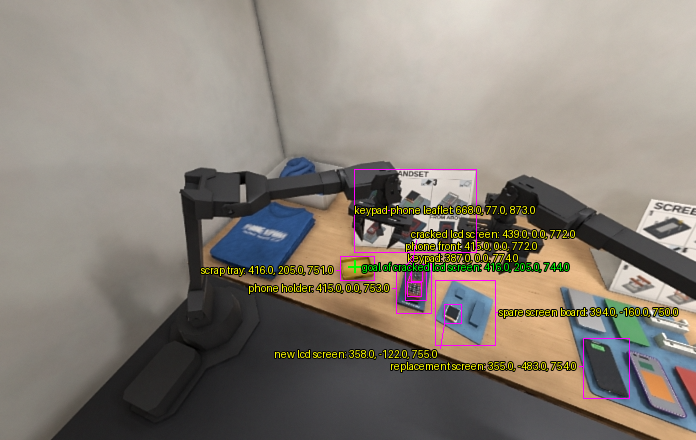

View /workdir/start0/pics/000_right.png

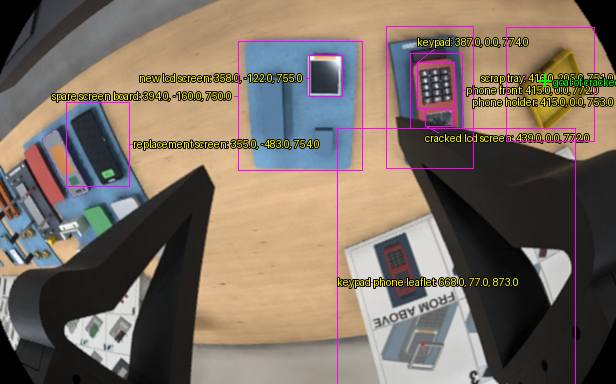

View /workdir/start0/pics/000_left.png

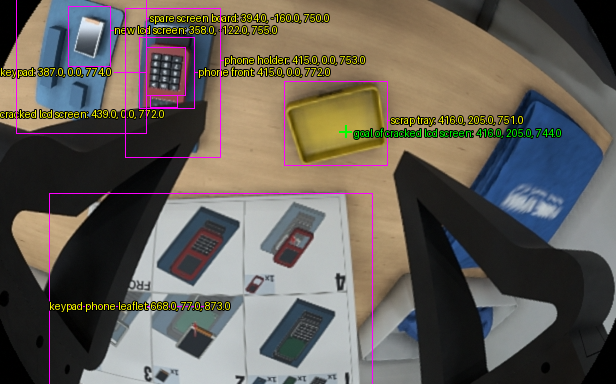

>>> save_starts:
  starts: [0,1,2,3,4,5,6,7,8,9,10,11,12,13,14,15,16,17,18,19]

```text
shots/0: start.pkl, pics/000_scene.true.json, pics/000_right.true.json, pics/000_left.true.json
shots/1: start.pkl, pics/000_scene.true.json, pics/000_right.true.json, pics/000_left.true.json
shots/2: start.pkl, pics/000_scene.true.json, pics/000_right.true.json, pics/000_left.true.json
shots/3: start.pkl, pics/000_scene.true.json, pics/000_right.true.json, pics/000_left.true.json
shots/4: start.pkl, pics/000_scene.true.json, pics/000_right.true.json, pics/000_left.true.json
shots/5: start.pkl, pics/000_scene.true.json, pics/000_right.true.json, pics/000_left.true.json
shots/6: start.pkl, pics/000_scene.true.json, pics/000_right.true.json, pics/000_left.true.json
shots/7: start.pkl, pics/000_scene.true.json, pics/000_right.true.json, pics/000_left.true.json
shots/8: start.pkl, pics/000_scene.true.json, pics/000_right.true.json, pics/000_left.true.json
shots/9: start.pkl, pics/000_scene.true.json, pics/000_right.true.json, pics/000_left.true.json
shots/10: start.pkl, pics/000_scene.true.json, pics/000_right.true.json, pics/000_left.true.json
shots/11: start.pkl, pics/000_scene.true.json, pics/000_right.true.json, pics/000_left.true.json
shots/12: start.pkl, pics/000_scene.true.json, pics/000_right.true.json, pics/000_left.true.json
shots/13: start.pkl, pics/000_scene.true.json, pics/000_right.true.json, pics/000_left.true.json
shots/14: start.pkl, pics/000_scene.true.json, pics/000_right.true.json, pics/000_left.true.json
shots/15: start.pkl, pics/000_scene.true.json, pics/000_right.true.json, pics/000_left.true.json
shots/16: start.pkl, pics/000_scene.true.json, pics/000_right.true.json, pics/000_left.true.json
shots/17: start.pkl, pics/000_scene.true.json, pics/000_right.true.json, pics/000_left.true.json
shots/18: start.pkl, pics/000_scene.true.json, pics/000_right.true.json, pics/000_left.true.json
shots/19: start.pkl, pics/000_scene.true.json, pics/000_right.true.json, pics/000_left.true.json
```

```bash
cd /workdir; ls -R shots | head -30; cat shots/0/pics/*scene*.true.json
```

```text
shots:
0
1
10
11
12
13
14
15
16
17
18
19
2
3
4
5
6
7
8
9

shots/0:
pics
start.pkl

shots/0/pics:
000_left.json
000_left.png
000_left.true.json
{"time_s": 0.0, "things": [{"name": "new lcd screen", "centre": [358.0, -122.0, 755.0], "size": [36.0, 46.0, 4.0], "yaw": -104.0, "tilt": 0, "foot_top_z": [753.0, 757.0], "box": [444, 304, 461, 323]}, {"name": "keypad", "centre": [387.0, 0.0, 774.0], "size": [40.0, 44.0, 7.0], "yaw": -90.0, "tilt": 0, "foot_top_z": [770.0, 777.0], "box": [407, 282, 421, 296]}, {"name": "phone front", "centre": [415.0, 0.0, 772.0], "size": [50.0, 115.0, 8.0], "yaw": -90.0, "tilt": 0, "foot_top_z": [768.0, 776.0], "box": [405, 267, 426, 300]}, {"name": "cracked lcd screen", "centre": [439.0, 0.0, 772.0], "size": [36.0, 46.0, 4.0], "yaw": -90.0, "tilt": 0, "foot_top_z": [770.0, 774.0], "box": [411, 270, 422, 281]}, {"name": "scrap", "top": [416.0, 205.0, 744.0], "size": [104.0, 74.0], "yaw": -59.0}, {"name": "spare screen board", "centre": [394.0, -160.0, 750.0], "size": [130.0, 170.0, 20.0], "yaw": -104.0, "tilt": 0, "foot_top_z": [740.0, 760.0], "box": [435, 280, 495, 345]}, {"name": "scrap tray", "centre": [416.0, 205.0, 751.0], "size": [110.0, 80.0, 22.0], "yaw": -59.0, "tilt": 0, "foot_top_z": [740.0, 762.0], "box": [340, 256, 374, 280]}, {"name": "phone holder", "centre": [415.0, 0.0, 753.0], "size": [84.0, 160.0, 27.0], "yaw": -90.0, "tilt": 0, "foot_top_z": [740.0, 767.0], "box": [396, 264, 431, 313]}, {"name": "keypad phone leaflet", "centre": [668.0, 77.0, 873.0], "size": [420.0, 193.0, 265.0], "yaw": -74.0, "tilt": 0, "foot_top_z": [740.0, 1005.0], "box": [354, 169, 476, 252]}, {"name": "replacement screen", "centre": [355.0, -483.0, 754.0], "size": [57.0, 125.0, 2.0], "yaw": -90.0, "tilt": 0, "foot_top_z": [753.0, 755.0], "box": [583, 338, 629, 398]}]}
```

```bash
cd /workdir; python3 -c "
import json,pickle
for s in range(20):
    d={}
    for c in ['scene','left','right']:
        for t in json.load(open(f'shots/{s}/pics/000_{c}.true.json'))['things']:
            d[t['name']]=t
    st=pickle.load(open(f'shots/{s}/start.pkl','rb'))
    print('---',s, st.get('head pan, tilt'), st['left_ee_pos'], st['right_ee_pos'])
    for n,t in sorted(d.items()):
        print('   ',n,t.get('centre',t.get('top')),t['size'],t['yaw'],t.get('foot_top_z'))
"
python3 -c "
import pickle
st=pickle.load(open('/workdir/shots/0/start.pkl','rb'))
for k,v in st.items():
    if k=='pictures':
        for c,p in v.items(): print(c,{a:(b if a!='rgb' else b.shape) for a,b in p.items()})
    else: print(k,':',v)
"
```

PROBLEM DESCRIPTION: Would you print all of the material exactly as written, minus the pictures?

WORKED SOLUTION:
View /workdir/start0/pics/000_right.png


View /workdir/start0/pics/000_left.png


>>> save_starts:
  starts: [0,1,2,3,4,5,6,7,8,9,10,11,12,13,14,15,16,17,18,19]

```text
shots/0: start.pkl, pics/000_scene.true.json, pics/000_right.true.json, pics/000_left.true.json
shots/1: start.pkl, pics/000_scene.true.json, pics/000_right.true.json, pics/000_left.true.json
shots/2: start.pkl, pics/000_scene.true.json, pics/000_right.true.json, pics/000_left.true.json
shots/3: start.pkl, pics/000_scene.true.json, pics/000_right.true.json, pics/000_left.true.json
shots/4: start.pkl, pics/000_scene.true.json, pics/000_right.true.json, pics/000_left.true.json
shots/5: start.pkl, pics/000_scene.true.json, pics/000_right.true.json, pics/000_left.true.json
shots/6: start.pkl, pics/000_scene.true.json, pics/000_right.true.json, pics/000_left.true.json
shots/7: start.pkl, pics/000_scene.true.json, pics/000_right.true.json, pics/000_left.true.json
shots/8: start.pkl, pics/000_scene.true.json, pics/000_right.true.json, pics/000_left.true.json
shots/9: start.pkl, pics/000_scene.true.json, pics/000_right.true.json, pics/000_left.true.json
shots/10: start.pkl, pics/000_scene.true.json, pics/000_right.true.json, pics/000_left.true.json
shots/11: start.pkl, pics/000_scene.true.json, pics/000_right.true.json, pics/000_left.true.json
shots/12: start.pkl, pics/000_scene.true.json, pics/000_right.true.json, pics/000_left.true.json
shots/13: start.pkl, pics/000_scene.true.json, pics/000_right.true.json, pics/000_left.true.json
shots/14: start.pkl, pics/000_scene.true.json, pics/000_right.true.json, pics/000_left.true.json
shots/15: start.pkl, pics/000_scene.true.json, pics/000_right.true.json, pics/000_left.true.json
shots/16: start.pkl, pics/000_scene.true.json, pics/000_right.true.json, pics/000_left.true.json
shots/17: start.pkl, pics/000_scene.true.json, pics/000_right.true.json, pics/000_left.true.json
shots/18: start.pkl, pics/000_scene.true.json, pics/000_right.true.json, pics/000_left.true.json
shots/19: start.pkl, pics/000_scene.true.json, pics/000_right.true.json, pics/000_left.true.json
```

```bash
cd /workdir; ls -R shots | head -30; cat shots/0/pics/*scene*.true.json
```

```text
shots:
0
1
10
11
12
13
14
15
16
17
18
19
2
3
4
5
6
7
8
9

shots/0:
pics
start.pkl

shots/0/pics:
000_left.json
000_left.png
000_left.true.json
{"time_s": 0.0, "things": [{"name": "new lcd screen", "centre": [358.0, -122.0, 755.0], "size": [36.0, 46.0, 4.0], "yaw": -104.0, "tilt": 0, "foot_top_z": [753.0, 757.0], "box": [444, 304, 461, 323]}, {"name": "keypad", "centre": [387.0, 0.0, 774.0], "size": [40.0, 44.0, 7.0], "yaw": -90.0, "tilt": 0, "foot_top_z": [770.0, 777.0], "box": [407, 282, 421, 296]}, {"name": "phone front", "centre": [415.0, 0.0, 772.0], "size": [50.0, 115.0, 8.0], "yaw": -90.0, "tilt": 0, "foot_top_z": [768.0, 776.0], "box": [405, 267, 426, 300]}, {"name": "cracked lcd screen", "centre": [439.0, 0.0, 772.0], "size": [36.0, 46.0, 4.0], "yaw": -90.0, "tilt": 0, "foot_top_z": [770.0, 774.0], "box": [411, 270, 422, 281]}, {"name": "scrap", "top": [416.0, 205.0, 744.0], "size": [104.0, 74.0], "yaw": -59.0}, {"name": "spare screen board", "centre": [394.0, -160.0, 750.0], "size": [130.0, 170.0, 20.0], "yaw": -104.0, "tilt": 0, "foot_top_z": [740.0, 760.0], "box": [435, 280, 495, 345]}, {"name": "scrap tray", "centre": [416.0, 205.0, 751.0], "size": [110.0, 80.0, 22.0], "yaw": -59.0, "tilt": 0, "foot_top_z": [740.0, 762.0], "box": [340, 256, 374, 280]}, {"name": "phone holder", "centre": [415.0, 0.0, 753.0], "size": [84.0, 160.0, 27.0], "yaw": -90.0, "tilt": 0, "foot_top_z": [740.0, 767.0], "box": [396, 264, 431, 313]}, {"name": "keypad phone leaflet", "centre": [668.0, 77.0, 873.0], "size": [420.0, 193.0, 265.0], "yaw": -74.0, "tilt": 0, "foot_top_z": [740.0, 1005.0], "box": [354, 169, 476, 252]}, {"name": "replacement screen", "centre": [355.0, -483.0, 754.0], "size": [57.0, 125.0, 2.0], "yaw": -90.0, "tilt": 0, "foot_top_z": [753.0, 755.0], "box": [583, 338, 629, 398]}]}
```

```bash
cd /workdir; python3 -c "
import json,pickle
for s in range(20):
    d={}
    for c in ['scene','left','right']:
        for t in json.load(open(f'shots/{s}/pics/000_{c}.true.json'))['things']:
            d[t['name']]=t
    st=pickle.load(open(f'shots/{s}/start.pkl','rb'))
    print('---',s, st.get('head pan, tilt'), st['left_ee_pos'], st['right_ee_pos'])
    for n,t in sorted(d.items()):
        print('   ',n,t.get('centre',t.get('top')),t['size'],t['yaw'],t.get('foot_top_z'))
"
python3 -c "
import pickle
st=pickle.load(open('/workdir/shots/0/start.pkl','rb'))
for k,v in st.items():
    if k=='pictures':
        for c,p in v.items(): print(c,{a:(b if a!='rgb' else b.shape) for a,b in p.items()})
    else: print(k,':',v)
"
```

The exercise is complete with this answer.